花九隻擔心了那麽一小會,便將這事給拋腦後了,總歸她算是摸著點當今皇帝的脾性了,和她一樣小心眼的,這次鬥香,她應該輸不了,天時地利人和,都占她這邊,皇帝也是想贏不是,這樣才能將番邦的氣焰給壓下去,所以這次她暫時是沒性命之憂的。
她安慰了下息子霄,許諾讓他做護衛跟著她一道去,息子霄心裏才算好受點。
聖旨下的第二天,花府迎來了個意外之人,而且還點名要見花九。
花九還沒出院子,那人就自行過來了,花九一瞧,便眉梢一跳,來人正是二皇子景謙。
花業封跟著他後頭,恭敬的很,看見花九連禮都不行了,就要喝出聲,卻被二皇子給阻了,“怎的?阿九不認識了?再怎麽說,最早和你有交易往來的,可是本宮來著。”
“沒有不認識,”花九屈膝行禮,“被二皇子今日到來,給驚喜到了。”
花九淡淡一笑,盡說的客套話。
“還有更大的驚喜。”二皇子扯了下嘴角,笑的如沐春風,他一拍手,就有護衛抬著幾大箱子的東西進院子裏來。

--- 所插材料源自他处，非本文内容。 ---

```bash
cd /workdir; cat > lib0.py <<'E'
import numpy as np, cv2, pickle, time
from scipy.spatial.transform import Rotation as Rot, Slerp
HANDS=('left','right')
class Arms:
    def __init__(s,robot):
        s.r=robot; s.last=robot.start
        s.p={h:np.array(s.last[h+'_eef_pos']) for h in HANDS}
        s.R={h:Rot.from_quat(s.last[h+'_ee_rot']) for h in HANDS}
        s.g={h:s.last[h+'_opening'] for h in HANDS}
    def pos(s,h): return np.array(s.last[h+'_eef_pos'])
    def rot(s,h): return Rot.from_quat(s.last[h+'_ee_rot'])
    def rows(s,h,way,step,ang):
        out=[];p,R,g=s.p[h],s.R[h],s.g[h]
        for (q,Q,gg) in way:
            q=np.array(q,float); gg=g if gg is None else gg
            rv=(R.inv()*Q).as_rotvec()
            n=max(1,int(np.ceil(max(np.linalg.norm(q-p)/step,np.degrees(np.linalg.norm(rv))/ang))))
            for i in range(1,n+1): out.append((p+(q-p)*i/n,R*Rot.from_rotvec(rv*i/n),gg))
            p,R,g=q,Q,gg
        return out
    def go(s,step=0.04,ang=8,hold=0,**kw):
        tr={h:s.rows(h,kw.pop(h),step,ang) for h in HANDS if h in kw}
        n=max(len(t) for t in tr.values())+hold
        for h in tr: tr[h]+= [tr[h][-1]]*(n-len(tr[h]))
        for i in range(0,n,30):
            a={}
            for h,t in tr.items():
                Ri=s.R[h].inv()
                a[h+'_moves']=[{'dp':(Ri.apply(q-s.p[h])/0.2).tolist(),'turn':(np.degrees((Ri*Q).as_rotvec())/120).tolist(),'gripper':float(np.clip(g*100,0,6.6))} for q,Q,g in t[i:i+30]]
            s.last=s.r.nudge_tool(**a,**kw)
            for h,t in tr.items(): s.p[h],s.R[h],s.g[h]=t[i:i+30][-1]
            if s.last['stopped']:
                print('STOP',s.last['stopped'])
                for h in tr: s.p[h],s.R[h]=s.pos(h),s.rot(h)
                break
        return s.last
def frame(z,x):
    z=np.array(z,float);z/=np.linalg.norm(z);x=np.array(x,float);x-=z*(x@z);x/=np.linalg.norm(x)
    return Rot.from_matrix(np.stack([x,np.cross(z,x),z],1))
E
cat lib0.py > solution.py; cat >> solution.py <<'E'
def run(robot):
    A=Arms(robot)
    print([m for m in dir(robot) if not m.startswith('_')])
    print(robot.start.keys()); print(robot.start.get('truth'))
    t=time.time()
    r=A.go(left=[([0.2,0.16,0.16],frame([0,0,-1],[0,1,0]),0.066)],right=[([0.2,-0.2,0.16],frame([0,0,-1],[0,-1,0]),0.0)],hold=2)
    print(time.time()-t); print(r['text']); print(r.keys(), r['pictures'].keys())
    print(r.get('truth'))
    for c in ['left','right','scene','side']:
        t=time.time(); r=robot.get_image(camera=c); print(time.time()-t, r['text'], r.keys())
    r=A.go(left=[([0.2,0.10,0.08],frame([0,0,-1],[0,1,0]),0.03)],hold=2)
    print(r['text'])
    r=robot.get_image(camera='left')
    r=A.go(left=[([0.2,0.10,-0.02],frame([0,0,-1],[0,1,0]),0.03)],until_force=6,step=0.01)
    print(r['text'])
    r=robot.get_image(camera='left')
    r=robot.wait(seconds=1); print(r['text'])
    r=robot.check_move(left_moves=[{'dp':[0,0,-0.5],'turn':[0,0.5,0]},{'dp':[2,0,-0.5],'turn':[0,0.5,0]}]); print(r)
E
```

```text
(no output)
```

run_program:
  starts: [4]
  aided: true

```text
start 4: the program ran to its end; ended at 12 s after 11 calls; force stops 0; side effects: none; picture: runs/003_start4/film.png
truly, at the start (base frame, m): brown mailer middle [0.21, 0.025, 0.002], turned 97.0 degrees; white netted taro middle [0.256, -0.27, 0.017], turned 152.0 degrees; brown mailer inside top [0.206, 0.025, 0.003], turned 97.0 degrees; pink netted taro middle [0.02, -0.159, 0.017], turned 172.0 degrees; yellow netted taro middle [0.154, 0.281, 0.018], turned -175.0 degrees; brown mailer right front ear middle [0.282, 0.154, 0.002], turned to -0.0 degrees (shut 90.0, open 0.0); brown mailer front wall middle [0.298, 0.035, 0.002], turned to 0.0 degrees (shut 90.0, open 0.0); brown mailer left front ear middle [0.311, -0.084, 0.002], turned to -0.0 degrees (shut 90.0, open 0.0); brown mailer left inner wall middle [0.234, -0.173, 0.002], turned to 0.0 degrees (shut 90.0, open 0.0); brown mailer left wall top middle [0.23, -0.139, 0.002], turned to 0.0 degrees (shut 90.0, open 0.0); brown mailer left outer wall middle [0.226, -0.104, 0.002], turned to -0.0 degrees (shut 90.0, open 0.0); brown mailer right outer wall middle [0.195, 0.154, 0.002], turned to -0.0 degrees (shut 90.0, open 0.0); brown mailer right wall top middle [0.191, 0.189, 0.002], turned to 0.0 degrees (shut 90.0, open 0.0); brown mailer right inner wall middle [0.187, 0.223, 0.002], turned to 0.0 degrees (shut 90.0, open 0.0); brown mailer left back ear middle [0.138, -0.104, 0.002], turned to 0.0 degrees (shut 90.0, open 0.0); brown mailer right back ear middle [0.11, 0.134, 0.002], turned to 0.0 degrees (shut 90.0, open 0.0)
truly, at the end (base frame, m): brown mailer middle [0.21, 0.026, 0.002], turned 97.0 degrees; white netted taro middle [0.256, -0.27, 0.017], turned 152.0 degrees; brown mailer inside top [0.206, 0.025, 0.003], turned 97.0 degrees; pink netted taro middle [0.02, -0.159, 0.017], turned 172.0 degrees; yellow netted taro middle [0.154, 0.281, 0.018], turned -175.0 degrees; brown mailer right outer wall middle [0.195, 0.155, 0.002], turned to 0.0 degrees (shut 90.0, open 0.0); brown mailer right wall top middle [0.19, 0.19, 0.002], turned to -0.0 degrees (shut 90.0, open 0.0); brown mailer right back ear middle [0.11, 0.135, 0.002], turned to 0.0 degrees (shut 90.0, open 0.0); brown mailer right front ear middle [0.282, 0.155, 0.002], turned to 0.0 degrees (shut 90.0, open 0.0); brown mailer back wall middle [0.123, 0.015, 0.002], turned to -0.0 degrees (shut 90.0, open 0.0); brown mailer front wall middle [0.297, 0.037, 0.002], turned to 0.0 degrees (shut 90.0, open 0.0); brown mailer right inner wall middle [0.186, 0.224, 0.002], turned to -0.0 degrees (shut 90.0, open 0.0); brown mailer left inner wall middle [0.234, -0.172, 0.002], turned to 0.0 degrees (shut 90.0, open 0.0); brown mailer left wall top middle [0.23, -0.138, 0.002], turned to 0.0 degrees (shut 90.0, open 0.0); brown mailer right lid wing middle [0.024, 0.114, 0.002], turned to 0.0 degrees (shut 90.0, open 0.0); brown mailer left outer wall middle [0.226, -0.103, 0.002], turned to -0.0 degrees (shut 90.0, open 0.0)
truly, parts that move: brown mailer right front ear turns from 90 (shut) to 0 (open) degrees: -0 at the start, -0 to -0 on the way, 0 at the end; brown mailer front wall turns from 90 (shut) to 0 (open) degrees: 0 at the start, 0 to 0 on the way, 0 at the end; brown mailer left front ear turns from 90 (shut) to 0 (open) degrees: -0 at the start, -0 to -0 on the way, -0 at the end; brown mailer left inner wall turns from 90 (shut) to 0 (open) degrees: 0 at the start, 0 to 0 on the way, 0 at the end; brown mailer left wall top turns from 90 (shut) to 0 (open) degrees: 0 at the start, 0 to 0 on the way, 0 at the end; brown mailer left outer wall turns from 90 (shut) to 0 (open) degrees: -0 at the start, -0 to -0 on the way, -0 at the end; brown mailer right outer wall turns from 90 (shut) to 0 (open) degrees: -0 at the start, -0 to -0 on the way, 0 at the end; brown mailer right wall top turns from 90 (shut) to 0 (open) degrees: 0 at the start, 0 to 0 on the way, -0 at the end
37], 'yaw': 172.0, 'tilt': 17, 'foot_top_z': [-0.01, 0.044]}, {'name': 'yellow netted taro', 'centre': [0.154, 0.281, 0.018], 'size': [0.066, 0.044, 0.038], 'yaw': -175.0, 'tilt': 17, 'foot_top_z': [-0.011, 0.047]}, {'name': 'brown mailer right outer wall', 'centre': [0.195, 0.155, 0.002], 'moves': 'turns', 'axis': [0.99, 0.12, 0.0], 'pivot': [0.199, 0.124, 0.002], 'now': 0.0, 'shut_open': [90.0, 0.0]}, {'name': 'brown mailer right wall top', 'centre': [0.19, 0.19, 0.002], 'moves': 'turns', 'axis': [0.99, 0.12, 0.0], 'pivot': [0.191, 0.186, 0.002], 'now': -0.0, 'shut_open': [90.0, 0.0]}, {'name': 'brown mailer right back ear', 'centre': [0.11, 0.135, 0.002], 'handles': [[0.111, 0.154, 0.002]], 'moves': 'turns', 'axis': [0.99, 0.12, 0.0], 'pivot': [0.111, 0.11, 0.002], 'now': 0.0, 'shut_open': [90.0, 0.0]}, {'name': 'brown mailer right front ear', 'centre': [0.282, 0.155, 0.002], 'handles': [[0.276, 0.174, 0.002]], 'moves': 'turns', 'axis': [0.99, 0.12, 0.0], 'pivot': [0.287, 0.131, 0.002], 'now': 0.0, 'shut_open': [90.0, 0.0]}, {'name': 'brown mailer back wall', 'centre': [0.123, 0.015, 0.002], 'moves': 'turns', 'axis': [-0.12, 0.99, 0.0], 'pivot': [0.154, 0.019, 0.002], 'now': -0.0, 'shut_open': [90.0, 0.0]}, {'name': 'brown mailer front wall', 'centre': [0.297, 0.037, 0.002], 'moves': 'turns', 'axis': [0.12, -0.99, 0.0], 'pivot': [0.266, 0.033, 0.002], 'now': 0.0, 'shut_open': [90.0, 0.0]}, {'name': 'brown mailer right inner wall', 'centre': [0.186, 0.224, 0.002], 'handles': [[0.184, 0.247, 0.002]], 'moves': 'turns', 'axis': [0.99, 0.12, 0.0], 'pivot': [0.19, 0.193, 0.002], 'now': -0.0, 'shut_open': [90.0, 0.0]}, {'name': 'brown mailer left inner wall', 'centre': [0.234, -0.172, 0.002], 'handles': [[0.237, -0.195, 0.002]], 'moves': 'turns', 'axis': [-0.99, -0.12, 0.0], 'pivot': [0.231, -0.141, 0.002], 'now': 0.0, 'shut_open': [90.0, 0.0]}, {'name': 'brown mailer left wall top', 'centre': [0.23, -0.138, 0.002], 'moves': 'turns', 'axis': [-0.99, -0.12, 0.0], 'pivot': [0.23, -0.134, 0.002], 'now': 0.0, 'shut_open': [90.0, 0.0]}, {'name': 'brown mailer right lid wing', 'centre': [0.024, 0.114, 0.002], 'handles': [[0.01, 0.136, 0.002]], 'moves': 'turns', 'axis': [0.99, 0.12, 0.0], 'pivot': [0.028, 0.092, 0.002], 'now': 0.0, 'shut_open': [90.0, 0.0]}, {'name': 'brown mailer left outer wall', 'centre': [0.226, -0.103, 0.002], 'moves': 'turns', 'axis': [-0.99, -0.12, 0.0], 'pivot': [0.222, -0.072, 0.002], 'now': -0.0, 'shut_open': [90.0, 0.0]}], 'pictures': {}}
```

“本宮聽說,阿九要代表大殷跟番邦使節鬥香比賽,特意找人尋了點香料來,也不知道合不合你心意。”二皇子說的雲淡風輕,但口吻裏,任誰都能聽出他的撚熟來。
仿佛他和花九,是有多深厚的交情一樣。
花九款步到箱子麵前,一一打開輕飄飄地看了眼,麵上再是平淡不過,“二皇子費心了。”
二皇子今日目的,她又豈會不明白,無非是聽說閔王妃和她之間關係斷裂來,於是,便投其所好,想來個趁虛而入而已。
不過,送上門的東西,她不收白不收。